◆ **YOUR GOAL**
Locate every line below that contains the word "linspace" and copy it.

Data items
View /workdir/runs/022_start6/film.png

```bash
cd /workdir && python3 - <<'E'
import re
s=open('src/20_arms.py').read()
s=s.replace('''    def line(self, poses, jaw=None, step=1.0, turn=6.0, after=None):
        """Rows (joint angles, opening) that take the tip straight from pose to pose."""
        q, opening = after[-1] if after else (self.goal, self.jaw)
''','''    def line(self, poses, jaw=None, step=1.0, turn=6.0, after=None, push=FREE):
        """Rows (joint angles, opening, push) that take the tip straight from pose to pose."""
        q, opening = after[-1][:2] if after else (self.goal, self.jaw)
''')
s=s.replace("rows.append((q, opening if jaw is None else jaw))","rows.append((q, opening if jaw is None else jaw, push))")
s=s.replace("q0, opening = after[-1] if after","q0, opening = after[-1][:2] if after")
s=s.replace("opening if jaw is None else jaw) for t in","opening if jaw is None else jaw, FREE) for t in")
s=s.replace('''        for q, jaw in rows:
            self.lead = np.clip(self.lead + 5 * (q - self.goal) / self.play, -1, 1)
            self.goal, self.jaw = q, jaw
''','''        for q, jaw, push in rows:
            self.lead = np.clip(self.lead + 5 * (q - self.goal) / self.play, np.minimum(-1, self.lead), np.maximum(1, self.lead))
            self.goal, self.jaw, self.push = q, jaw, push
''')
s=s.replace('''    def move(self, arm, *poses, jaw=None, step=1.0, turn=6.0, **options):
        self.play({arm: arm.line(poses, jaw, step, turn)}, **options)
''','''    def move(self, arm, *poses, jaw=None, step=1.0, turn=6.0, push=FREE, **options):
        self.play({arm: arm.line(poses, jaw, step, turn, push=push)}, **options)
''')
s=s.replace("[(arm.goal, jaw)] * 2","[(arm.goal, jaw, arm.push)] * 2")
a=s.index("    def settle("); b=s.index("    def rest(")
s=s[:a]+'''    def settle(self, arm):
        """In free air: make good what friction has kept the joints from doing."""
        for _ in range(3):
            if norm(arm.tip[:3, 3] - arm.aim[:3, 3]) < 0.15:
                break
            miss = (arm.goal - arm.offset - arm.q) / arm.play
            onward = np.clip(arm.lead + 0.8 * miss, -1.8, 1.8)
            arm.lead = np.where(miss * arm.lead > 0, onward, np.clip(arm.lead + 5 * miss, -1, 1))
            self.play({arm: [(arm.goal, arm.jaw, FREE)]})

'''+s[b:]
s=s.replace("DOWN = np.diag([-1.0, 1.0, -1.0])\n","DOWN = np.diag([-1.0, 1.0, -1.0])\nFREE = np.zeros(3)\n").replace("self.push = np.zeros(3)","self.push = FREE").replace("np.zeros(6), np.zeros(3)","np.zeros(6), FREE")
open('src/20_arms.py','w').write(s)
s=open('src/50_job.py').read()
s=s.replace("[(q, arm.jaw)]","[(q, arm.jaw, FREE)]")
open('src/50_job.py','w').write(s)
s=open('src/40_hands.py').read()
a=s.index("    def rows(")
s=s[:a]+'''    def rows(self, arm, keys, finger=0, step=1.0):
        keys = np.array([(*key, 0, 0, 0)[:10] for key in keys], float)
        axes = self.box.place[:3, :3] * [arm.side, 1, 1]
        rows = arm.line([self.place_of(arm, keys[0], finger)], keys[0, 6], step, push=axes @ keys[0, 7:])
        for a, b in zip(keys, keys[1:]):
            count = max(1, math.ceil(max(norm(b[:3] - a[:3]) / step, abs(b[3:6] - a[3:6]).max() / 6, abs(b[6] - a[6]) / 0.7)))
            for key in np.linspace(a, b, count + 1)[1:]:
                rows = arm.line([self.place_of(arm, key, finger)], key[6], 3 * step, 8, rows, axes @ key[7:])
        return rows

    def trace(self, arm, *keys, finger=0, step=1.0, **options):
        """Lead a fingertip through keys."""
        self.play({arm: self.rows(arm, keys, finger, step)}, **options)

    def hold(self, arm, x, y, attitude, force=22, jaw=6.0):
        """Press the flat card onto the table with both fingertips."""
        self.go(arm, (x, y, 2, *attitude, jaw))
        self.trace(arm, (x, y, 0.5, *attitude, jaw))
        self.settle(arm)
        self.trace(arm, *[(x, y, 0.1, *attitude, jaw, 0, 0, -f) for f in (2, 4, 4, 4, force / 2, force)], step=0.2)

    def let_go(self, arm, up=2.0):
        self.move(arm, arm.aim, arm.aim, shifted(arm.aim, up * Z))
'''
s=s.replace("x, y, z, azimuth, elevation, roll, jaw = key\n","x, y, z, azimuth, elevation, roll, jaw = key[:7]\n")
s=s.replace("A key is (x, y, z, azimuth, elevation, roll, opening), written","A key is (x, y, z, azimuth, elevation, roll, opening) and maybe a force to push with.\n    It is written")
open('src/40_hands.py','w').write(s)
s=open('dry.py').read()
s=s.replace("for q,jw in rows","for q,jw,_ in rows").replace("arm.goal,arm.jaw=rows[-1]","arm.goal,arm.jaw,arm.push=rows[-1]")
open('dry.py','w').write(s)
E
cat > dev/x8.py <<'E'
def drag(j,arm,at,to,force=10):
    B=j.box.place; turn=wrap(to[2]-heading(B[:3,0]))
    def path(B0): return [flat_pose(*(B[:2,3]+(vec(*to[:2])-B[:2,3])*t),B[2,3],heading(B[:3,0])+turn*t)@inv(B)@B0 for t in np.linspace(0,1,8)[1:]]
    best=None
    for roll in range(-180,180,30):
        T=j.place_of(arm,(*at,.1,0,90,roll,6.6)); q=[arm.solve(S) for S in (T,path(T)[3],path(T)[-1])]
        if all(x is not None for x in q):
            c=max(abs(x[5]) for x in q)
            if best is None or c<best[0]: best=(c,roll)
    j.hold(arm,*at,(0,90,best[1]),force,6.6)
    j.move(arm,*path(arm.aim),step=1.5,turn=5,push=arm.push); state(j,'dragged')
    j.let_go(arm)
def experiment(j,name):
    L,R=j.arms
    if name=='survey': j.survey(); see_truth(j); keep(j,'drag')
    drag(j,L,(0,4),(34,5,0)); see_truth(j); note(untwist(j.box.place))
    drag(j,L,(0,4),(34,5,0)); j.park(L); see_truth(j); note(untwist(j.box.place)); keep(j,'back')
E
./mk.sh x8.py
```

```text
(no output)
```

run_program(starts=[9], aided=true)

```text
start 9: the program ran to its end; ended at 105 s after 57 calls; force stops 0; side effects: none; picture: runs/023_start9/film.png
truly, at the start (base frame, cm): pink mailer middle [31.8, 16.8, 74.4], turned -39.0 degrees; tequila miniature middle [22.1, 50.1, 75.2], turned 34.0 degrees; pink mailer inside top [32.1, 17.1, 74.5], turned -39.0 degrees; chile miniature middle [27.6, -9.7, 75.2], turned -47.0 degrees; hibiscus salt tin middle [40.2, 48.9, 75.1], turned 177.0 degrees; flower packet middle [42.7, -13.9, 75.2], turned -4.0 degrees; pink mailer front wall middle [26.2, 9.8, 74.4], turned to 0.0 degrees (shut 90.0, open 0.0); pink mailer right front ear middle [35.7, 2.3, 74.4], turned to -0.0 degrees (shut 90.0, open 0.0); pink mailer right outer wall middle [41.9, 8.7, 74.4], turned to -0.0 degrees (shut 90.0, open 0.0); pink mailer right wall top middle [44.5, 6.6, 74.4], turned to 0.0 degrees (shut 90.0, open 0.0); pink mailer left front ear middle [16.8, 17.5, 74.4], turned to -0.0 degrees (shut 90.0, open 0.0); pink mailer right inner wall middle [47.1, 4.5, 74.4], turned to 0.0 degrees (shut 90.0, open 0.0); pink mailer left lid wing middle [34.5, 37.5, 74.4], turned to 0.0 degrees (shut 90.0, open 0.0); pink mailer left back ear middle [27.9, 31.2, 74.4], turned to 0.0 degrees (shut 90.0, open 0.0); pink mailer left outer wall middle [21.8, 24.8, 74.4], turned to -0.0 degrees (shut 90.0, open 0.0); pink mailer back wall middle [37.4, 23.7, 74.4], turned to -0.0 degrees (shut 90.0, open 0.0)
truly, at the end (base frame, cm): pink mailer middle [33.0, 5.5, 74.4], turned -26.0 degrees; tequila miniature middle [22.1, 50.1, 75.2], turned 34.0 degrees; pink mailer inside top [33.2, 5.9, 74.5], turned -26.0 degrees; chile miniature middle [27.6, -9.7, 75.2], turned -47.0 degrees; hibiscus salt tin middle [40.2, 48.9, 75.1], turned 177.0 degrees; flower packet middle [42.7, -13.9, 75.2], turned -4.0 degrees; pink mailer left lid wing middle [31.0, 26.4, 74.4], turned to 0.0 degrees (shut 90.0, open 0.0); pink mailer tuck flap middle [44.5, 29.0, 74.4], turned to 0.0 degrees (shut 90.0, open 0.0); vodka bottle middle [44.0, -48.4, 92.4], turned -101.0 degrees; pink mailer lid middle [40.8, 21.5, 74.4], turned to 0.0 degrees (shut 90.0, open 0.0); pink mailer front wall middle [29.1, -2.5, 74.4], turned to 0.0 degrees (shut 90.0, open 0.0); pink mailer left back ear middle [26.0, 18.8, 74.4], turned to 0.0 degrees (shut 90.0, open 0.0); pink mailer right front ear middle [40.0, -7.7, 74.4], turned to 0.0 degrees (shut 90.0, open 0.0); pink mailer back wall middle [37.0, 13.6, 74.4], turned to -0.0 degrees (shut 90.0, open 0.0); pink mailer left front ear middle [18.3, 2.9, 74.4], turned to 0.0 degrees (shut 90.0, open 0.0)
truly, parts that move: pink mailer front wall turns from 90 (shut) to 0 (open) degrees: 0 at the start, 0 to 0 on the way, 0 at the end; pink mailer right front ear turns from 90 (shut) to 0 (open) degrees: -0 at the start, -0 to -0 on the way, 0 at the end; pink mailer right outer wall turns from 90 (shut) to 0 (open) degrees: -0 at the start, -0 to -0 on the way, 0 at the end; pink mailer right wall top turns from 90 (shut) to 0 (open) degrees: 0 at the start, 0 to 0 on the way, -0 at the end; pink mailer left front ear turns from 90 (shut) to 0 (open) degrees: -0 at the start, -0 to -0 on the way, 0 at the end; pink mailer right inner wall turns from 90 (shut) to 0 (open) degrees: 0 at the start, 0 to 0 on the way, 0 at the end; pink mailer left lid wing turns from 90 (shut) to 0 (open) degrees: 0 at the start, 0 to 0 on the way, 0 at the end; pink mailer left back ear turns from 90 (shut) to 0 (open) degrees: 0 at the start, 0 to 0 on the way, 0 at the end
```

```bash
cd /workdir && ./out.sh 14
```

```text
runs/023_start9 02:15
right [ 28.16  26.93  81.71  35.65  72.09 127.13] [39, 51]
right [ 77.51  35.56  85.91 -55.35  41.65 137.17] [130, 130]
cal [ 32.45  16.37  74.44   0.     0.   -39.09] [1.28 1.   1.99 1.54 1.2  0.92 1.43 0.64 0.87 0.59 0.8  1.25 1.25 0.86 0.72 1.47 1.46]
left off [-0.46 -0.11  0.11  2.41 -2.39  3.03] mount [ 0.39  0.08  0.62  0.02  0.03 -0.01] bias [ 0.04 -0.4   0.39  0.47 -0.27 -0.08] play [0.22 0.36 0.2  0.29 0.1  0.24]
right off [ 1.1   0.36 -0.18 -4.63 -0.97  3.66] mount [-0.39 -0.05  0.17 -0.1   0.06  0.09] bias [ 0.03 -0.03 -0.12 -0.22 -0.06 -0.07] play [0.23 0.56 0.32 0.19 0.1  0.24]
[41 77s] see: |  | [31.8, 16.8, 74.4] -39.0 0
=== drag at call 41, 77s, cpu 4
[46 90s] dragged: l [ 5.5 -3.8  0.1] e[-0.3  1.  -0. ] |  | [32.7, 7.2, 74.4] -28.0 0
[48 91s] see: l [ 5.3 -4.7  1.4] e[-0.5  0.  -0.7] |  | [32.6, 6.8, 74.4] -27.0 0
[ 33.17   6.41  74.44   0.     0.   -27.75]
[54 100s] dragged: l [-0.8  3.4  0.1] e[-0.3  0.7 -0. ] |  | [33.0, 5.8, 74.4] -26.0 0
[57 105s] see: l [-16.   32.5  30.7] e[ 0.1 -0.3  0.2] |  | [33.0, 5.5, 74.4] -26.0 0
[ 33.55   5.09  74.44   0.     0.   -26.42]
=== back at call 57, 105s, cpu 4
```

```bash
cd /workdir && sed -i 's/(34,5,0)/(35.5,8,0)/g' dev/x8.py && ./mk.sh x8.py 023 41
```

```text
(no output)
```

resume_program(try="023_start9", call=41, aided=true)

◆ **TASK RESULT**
            for key in np.linspace(a, b, count + 1)[1:]:
    def path(B0): return [flat_pose(*(B[:2,3]+(vec(*to[:2])-B[:2,3])*t),B[2,3],heading(B[:3,0])+turn*t)@inv(B)@B0 for t in np.linspace(0,1,8)[1:]]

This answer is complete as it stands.